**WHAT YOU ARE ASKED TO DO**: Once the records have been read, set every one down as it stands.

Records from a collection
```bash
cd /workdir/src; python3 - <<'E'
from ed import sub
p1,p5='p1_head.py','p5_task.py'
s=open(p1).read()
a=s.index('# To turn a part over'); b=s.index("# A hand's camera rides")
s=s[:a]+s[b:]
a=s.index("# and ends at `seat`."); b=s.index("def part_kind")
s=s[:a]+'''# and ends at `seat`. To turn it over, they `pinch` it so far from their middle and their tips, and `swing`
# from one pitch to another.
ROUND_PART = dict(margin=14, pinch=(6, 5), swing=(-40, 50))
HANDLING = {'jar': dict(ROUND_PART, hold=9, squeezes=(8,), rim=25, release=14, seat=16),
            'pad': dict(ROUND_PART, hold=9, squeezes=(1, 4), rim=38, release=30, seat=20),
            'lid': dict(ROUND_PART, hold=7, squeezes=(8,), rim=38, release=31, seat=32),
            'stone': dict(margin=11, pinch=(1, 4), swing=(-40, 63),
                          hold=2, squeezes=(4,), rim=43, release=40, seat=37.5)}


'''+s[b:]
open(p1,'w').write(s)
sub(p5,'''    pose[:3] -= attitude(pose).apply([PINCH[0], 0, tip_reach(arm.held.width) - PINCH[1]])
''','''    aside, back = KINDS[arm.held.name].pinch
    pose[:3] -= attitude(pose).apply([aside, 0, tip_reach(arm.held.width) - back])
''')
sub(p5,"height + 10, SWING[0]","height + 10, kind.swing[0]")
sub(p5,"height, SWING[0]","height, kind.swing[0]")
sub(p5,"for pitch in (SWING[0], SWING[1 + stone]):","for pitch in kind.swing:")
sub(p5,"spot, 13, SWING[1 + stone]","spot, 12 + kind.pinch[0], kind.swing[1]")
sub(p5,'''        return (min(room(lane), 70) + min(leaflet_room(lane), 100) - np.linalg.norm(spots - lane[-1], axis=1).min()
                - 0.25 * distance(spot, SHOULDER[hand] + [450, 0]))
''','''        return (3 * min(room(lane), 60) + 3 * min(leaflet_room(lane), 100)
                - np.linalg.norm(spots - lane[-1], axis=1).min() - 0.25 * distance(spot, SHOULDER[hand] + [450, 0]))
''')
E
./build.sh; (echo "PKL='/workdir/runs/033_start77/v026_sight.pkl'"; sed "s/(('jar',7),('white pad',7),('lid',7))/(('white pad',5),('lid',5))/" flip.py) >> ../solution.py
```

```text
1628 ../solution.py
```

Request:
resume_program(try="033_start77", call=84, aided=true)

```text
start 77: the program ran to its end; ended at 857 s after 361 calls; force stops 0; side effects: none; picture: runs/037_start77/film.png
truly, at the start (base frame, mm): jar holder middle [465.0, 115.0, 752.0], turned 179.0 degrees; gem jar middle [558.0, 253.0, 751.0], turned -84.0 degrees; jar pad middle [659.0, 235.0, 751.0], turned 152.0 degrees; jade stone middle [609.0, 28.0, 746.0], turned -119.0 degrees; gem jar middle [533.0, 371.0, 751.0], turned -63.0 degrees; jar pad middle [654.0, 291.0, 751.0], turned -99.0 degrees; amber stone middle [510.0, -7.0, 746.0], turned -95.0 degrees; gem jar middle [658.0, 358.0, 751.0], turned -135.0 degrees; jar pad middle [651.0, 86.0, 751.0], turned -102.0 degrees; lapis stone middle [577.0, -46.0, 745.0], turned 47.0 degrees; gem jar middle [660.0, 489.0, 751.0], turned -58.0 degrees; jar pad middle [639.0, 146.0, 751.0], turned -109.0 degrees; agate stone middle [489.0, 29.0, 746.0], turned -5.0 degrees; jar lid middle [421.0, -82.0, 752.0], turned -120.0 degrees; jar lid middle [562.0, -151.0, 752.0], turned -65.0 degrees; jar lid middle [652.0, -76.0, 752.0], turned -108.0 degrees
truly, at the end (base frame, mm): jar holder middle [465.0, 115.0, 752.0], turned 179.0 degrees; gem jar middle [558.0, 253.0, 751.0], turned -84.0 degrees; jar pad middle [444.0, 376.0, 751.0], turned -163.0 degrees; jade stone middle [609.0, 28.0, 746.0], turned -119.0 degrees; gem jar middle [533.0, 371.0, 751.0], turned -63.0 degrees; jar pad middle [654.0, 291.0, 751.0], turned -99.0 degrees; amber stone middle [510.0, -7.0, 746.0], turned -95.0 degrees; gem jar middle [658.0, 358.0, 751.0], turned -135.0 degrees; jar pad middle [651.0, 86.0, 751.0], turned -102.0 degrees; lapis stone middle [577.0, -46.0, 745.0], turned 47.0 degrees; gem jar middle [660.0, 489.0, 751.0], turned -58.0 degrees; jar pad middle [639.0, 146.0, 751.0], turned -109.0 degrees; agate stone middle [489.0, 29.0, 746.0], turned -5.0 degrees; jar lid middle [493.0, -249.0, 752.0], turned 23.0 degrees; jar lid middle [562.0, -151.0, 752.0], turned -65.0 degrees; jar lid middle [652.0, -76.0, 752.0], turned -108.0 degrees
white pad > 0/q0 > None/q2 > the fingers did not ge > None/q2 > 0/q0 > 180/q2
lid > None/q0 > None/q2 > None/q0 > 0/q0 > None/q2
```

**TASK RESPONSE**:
```bash
cd /workdir/src; python3 - <<'E'
from ed import sub
p1,p5='p1_head.py','p5_task.py'
s=open(p1).read()
a=s.index('# To turn a part over'); b=s.index("# A hand's camera rides")
s=s[:a]+s[b:]
a=s.index("# and ends at `seat`."); b=s.index("def part_kind")
s=s[:a]+'''# and ends at `seat`. To turn it over, they `pinch` it so far from their middle and their tips, and `swing`
# from one pitch to another.
ROUND_PART = dict(margin=14, pinch=(6, 5), swing=(-40, 50))
HANDLING = {'jar': dict(ROUND_PART, hold=9, squeezes=(8,), rim=25, release=14, seat=16),
            'pad': dict(ROUND_PART, hold=9, squeezes=(1, 4), rim=38, release=30, seat=20),
            'lid': dict(ROUND_PART, hold=7, squeezes=(8,), rim=38, release=31, seat=32),
            'stone': dict(margin=11, pinch=(1, 4), swing=(-40, 63),
                          hold=2, squeezes=(4,), rim=43, release=40, seat=37.5)}


'''+s[b:]
open(p1,'w').write(s)
sub(p5,'''    pose[:3] -= attitude(pose).apply([PINCH[0], 0, tip_reach(arm.held.width) - PINCH[1]])
''','''    aside, back = KINDS[arm.held.name].pinch
    pose[:3] -= attitude(pose).apply([aside, 0, tip_reach(arm.held.width) - back])
''')
sub(p5,"height + 10, SWING[0]","height + 10, kind.swing[0]")
sub(p5,"height, SWING[0]","height, kind.swing[0]")
sub(p5,"for pitch in (SWING[0], SWING[1 + stone]):","for pitch in kind.swing:")
sub(p5,"spot, 13, SWING[1 + stone]","spot, 12 + kind.pinch[0], kind.swing[1]")
sub(p5,'''        return (min(room(lane), 70) + min(leaflet_room(lane), 100) - np.linalg.norm(spots - lane[-1], axis=1).min()
                - 0.25 * distance(spot, SHOULDER[hand] + [450, 0]))
''','''        return (3 * min(room(lane), 60) + 3 * min(leaflet_room(lane), 100)
                - np.linalg.norm(spots - lane[-1], axis=1).min() - 0.25 * distance(spot, SHOULDER[hand] + [450, 0]))
''')
E
./build.sh; (echo "PKL='/workdir/runs/033_start77/v026_sight.pkl'"; sed "s/(('jar',7),('white pad',7),('lid',7))/(('white pad',5),('lid',5))/" flip.py) >> ../solution.py
```

```text
1628 ../solution.py
```

Request:
resume_program(try="033_start77", call=84, aided=true)

```text
start 77: the program ran to its end; ended at 857 s after 361 calls; force stops 0; side effects: none; picture: runs/037_start77/film.png
truly, at the start (base frame, mm): jar holder middle [465.0, 115.0, 752.0], turned 179.0 degrees; gem jar middle [558.0, 253.0, 751.0], turned -84.0 degrees; jar pad middle [659.0, 235.0, 751.0], turned 152.0 degrees; jade stone middle [609.0, 28.0, 746.0], turned -119.0 degrees; gem jar middle [533.0, 371.0, 751.0], turned -63.0 degrees; jar pad middle [654.0, 291.0, 751.0], turned -99.0 degrees; amber stone middle [510.0, -7.0, 746.0], turned -95.0 degrees; gem jar middle [658.0, 358.0, 751.0], turned -135.0 degrees; jar pad middle [651.0, 86.0, 751.0], turned -102.0 degrees; lapis stone middle [577.0, -46.0, 745.0], turned 47.0 degrees; gem jar middle [660.0, 489.0, 751.0], turned -58.0 degrees; jar pad middle [639.0, 146.0, 751.0], turned -109.0 degrees; agate stone middle [489.0, 29.0, 746.0], turned -5.0 degrees; jar lid middle [421.0, -82.0, 752.0], turned -120.0 degrees; jar lid middle [562.0, -151.0, 752.0], turned -65.0 degrees; jar lid middle [652.0, -76.0, 752.0], turned -108.0 degrees
truly, at the end (base frame, mm): jar holder middle [465.0, 115.0, 752.0], turned 179.0 degrees; gem jar middle [558.0, 253.0, 751.0], turned -84.0 degrees; jar pad middle [444.0, 376.0, 751.0], turned -163.0 degrees; jade stone middle [609.0, 28.0, 746.0], turned -119.0 degrees; gem jar middle [533.0, 371.0, 751.0], turned -63.0 degrees; jar pad middle [654.0, 291.0, 751.0], turned -99.0 degrees; amber stone middle [510.0, -7.0, 746.0], turned -95.0 degrees; gem jar middle [658.0, 358.0, 751.0], turned -135.0 degrees; jar pad middle [651.0, 86.0, 751.0], turned -102.0 degrees; lapis stone middle [577.0, -46.0, 745.0], turned 47.0 degrees; gem jar middle [660.0, 489.0, 751.0], turned -58.0 degrees; jar pad middle [639.0, 146.0, 751.0], turned -109.0 degrees; agate stone middle [489.0, 29.0, 746.0], turned -5.0 degrees; jar lid middle [493.0, -249.0, 752.0], turned 23.0 degrees; jar lid middle [562.0, -151.0, 752.0], turned -65.0 degrees; jar lid middle [652.0, -76.0, 752.0], turned -108.0 degrees
white pad > 0/q0 > None/q2 > the fingers did not ge > None/q2 > 0/q0 > 180/q2
lid > None/q0 > None/q2 > None/q0 > 0/q0 > None/q2
```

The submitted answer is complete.